Jade wasn't sure how she felt. She knew she should be happy to be alive, but there was also a part of her that wished she had just died. To avoid all this pain both physical and mental she felt on a day-to-day basis. The guilt that was eating her up inside that she wasn't able to save everyone. She didn't know how anyone else was doing, but she knew 100% with everything in her heart that Taylor was not coming back. That she didn't have a dream that what she saw yesterday was real and it was killing her she couldn't save him. That he felt the need to give up his own life for her's.

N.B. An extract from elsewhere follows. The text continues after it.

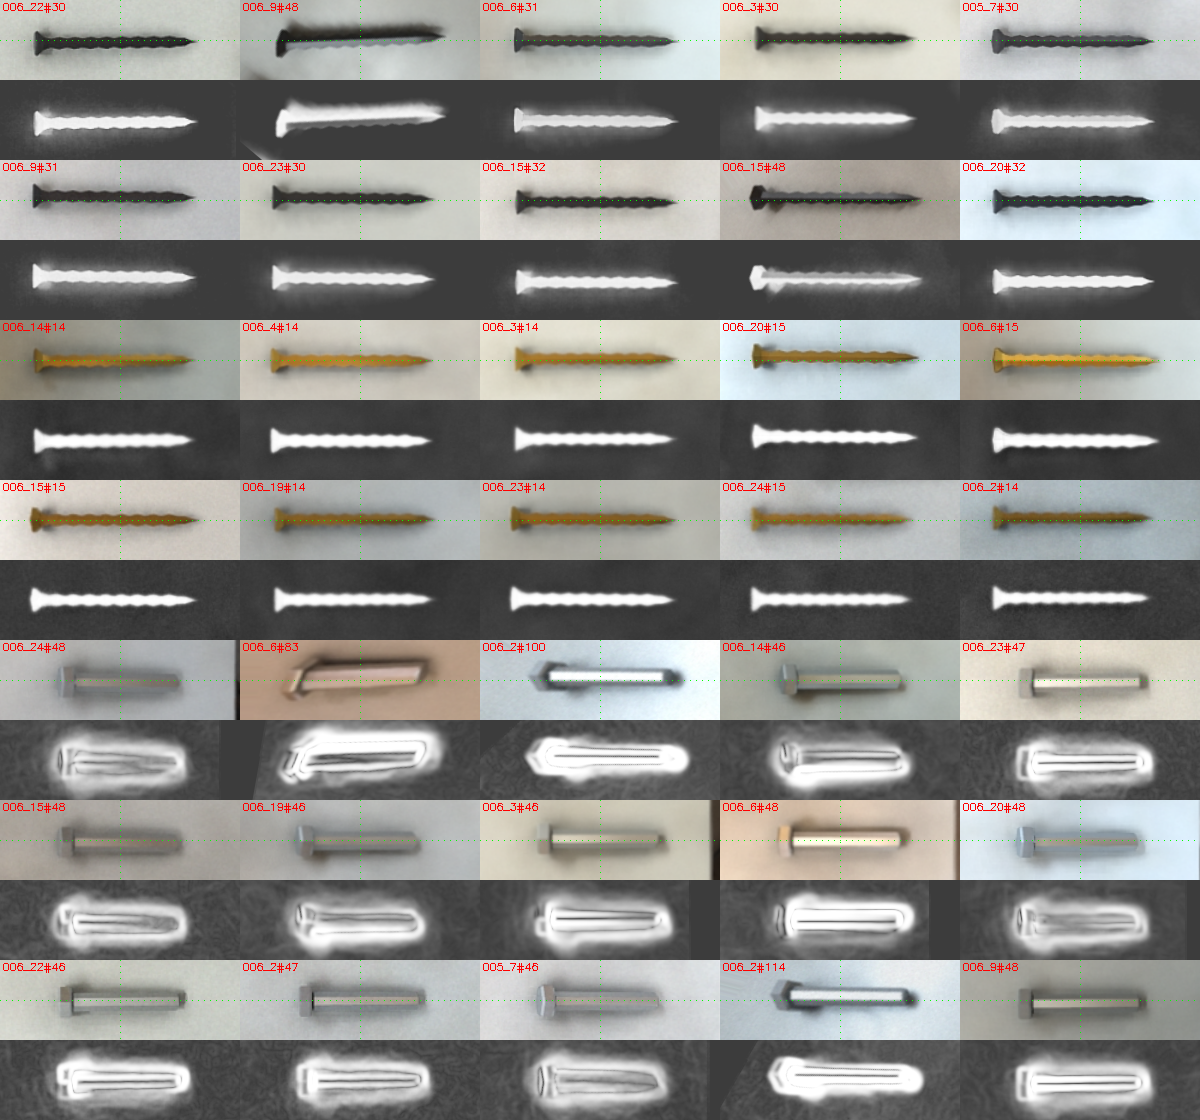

"Jade." She hummed and looked towards her father and doctor. "Did you have any other questions, Jade?" She shook her head and her father stood up. And said his thanks and pushed Jade out. She was silent the whole trip back to the car and when her father helped her into the seat, they sat in the car park for some time.

"Jade, you don't have to do this." Her father said, but she needed to do this otherwise the guilt would eat away her insides until there was nothing left.

"I need to please." So, her father agreed and started the car. It was a silent trip but, not uncomfortable, each was lost in their own thought as they drove through Sydney. Traffic wasn't bad, so they arrived a little earlier than Jade intended.

She looked up at the single-story house and wondered if this was the right thing to do. Her heart was pounding in her chest as she saw a man walk out the house Jade nodded towards her father who opened the door and grabbed Jade's chair out. She saw the man stop what he was doing and watched as his face crumpled with loss and grief as she wheeled herself around the side of the car, so he could see who it was.

"Thanks, Dad. I'll call you when I am done." Her father placed a gentle, firm hand on her shoulder as she pushed herself over to the man who was still standing where he was.

"Hello, Mr Taylor. I was wondering if I could speak to you and your wife."